Collaborative History with Cystic Fibrosis Foundation Therapeutics, Inc. (CFFT)
Vertex initiated its CF research program in 1998 as part of a collaboration with CFFT, the nonprofit drug discovery and development affiliate of the Cystic Fibrosis Foundation. This collaboration was expanded to support the accelerated discovery and development of Vertex's CFTR modulators.
Vertex is a global biotechnology company that aims to discover, develop and commercialize innovative medicines so people with serious diseases can lead better lives. In addition to our clinical development programs focused on cystic fibrosis, Vertex has more than a dozen ongoing research programs aimed at other serious and life-threatening diseases.
Founded in 1989 in Cambridge, Mass., Vertex today has research and development sites and commercial offices in the United States, Europe, Canada and Australia. For five years in a row, Science magazine has named Vertex one of its Top Employers in the life sciences. For additional information and the latest updates from the company, please visit www.vrtx.com.
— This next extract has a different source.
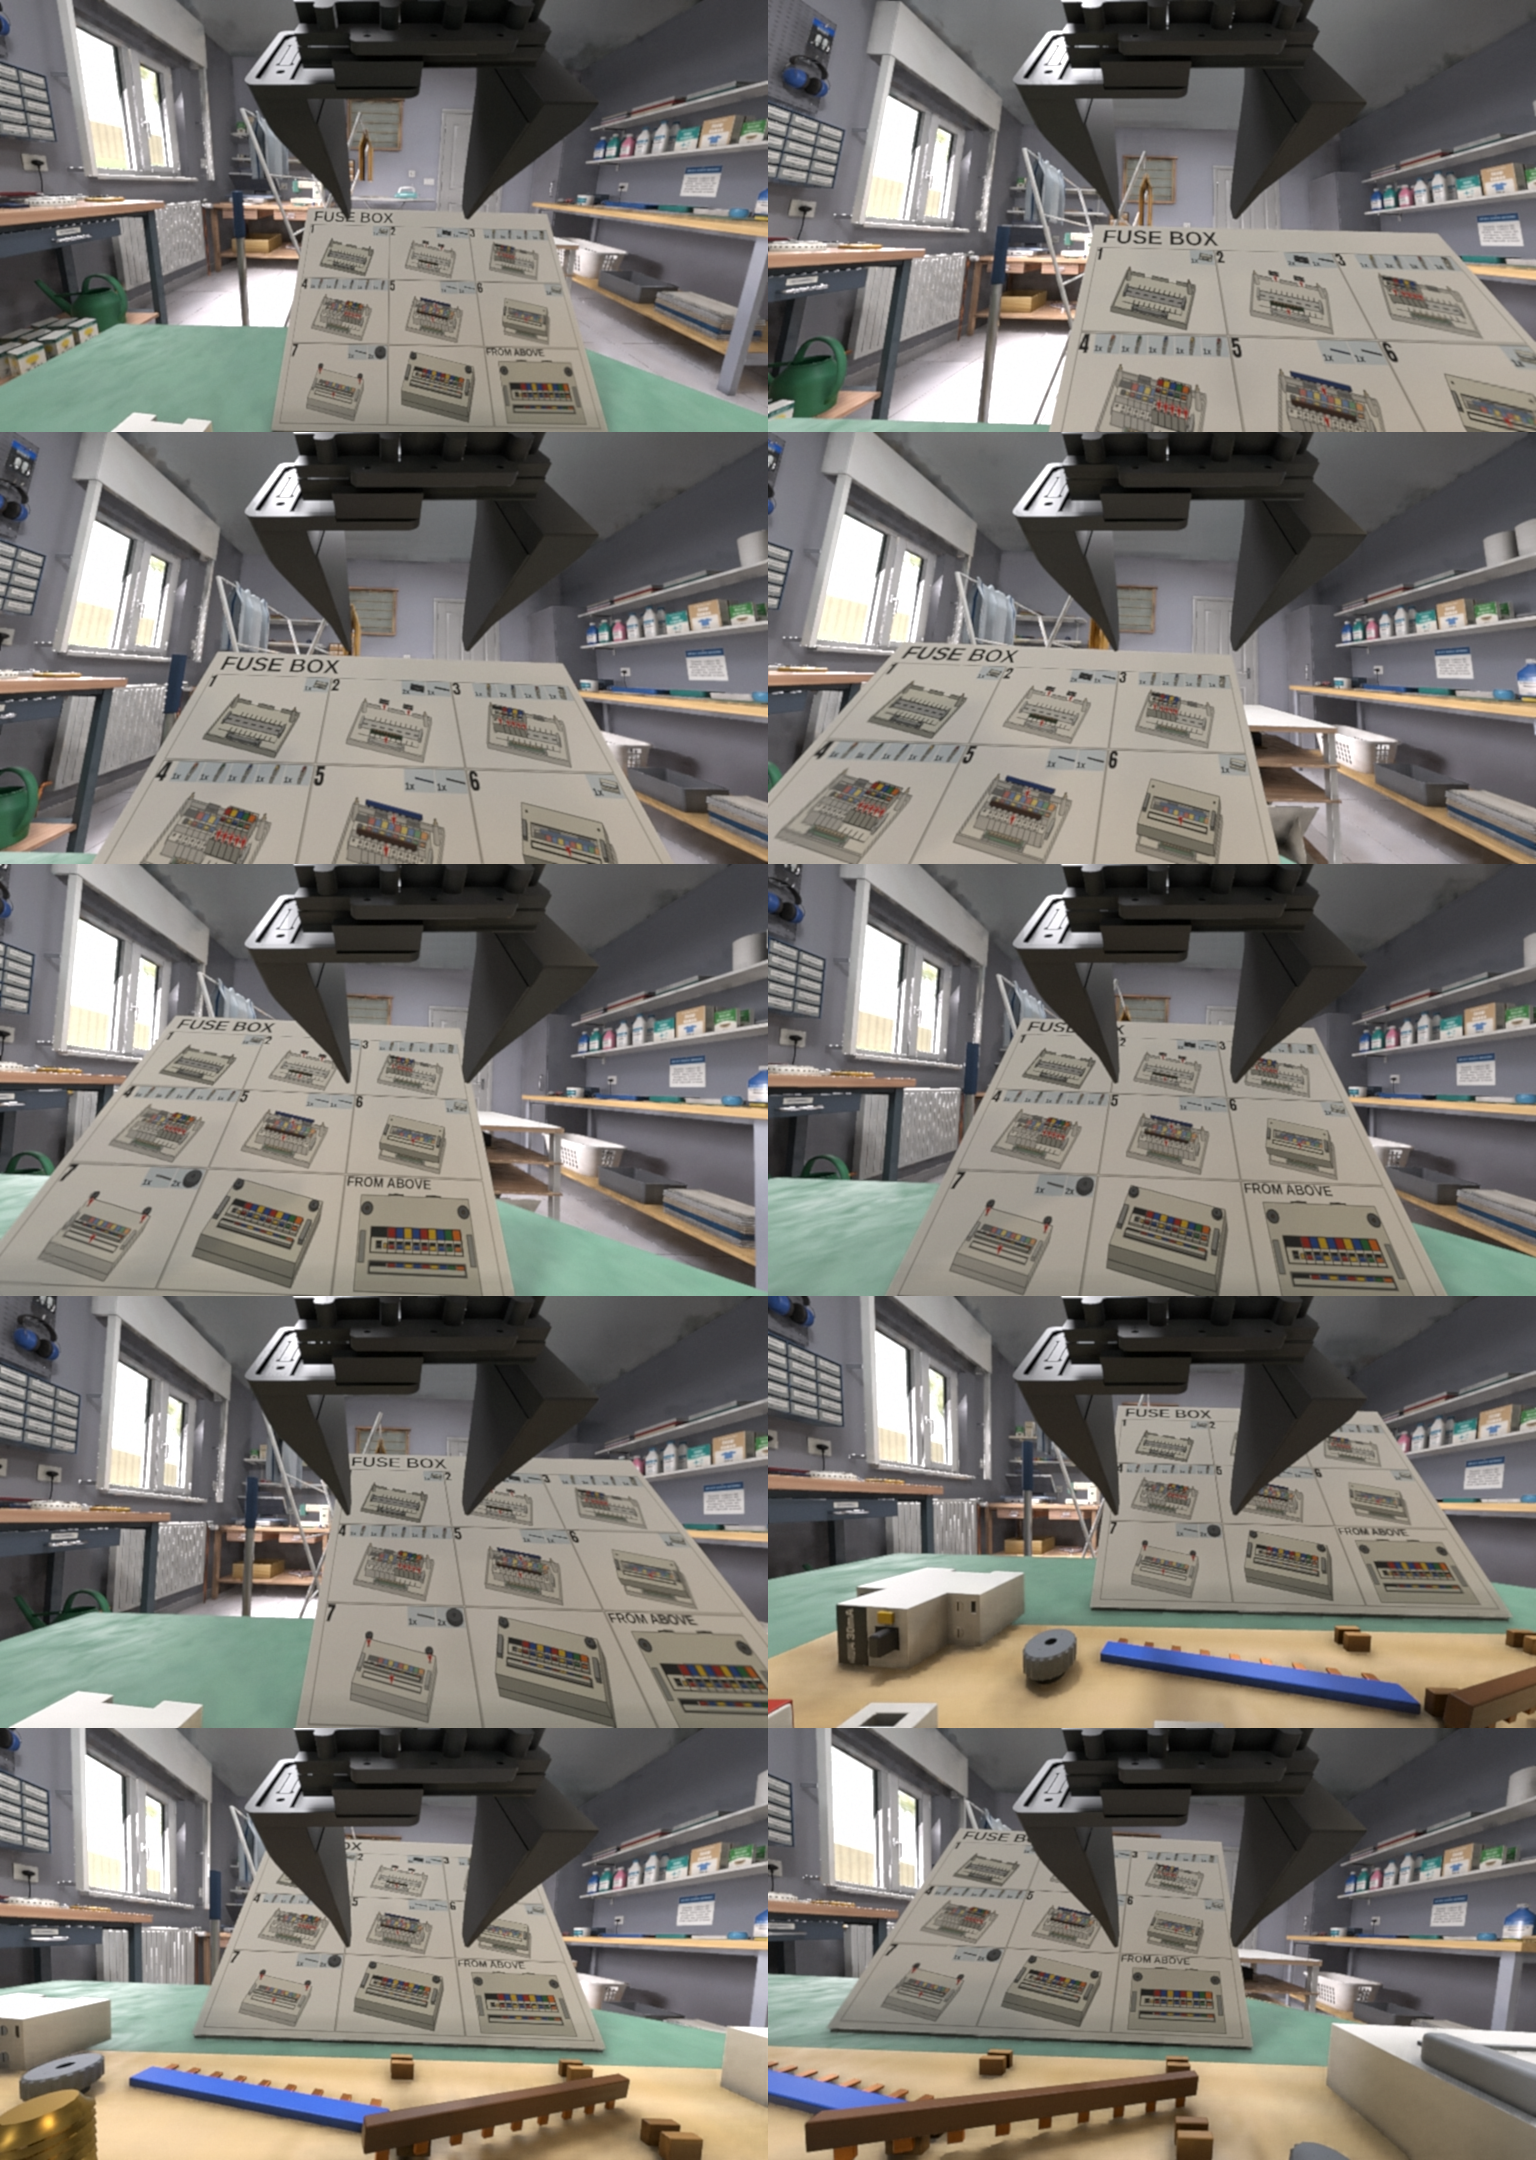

Special Note Regarding Forward-looking Statements
This press release contains forward-looking statements as defined in the Private Securities Litigation Reform Act of 1995, including, without limitation, Dr. Chodakewitz's statements in the second paragraph of the press release. While Vertex believes the forward-looking statements contained in this press release are accurate, these forward-looking statements represent the company's beliefs only as of the date of this press release and there are a number of factors that could cause actual events or results to differ materially from those indicated by such forward-looking statements. Those risks and uncertainties include, among other things, that regulatory authorities may not approve, or approve on a timely basis, the company’s drug candidates due to safety, efficacy or other reasons, and other risks listed under Risk Factors in Vertex's annual report and quarterly reports filed with the Securities and Exchange Commission and available through the company's website at www.vrtx.com. Vertex disclaims any obligation to update the information contained in this press release as new information becomes available.